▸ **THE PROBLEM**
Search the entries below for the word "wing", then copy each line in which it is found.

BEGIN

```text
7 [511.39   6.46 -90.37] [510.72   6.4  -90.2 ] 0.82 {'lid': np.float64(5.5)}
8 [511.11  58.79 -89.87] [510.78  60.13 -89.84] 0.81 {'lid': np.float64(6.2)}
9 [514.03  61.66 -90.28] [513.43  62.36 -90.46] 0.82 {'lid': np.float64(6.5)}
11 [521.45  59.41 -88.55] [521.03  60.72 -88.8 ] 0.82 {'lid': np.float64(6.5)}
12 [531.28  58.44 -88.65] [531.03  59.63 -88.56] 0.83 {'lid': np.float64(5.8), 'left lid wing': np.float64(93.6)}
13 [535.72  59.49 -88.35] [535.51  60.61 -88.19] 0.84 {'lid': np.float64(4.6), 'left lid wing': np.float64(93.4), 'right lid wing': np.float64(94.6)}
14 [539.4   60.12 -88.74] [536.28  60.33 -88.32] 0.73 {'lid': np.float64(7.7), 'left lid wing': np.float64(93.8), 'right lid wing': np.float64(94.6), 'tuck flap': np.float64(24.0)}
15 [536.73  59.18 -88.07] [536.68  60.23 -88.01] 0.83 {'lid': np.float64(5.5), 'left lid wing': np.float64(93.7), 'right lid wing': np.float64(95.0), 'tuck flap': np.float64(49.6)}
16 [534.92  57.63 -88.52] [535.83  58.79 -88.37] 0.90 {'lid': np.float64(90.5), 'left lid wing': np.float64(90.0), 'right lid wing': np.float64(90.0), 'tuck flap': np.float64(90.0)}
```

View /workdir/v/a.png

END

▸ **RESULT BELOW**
12 [531.28  58.44 -88.65] [531.03  59.63 -88.56] 0.83 {'lid': np.float64(5.8), 'left lid wing': np.float64(93.6)}
13 [535.72  59.49 -88.35] [535.51  60.61 -88.19] 0.84 {'lid': np.float64(4.6), 'left lid wing': np.float64(93.4), 'right lid wing': np.float64(94.6)}
14 [539.4   60.12 -88.74] [536.28  60.33 -88.32] 0.73 {'lid': np.float64(7.7), 'left lid wing': np.float64(93.8), 'right lid wing': np.float64(94.6), 'tuck flap': np.float64(24.0)}
15 [536.73  59.18 -88.07] [536.68  60.23 -88.01] 0.83 {'lid': np.float64(5.5), 'left lid wing': np.float64(93.7), 'right lid wing': np.float64(95.0), 'tuck flap': np.float64(49.6)}
16 [534.92  57.63 -88.52] [535.83  58.79 -88.37] 0.90 {'lid': np.float64(90.5), 'left lid wing': np.float64(90.0), 'right lid wing': np.float64(90.0), 'tuck flap': np.float64(90.0)}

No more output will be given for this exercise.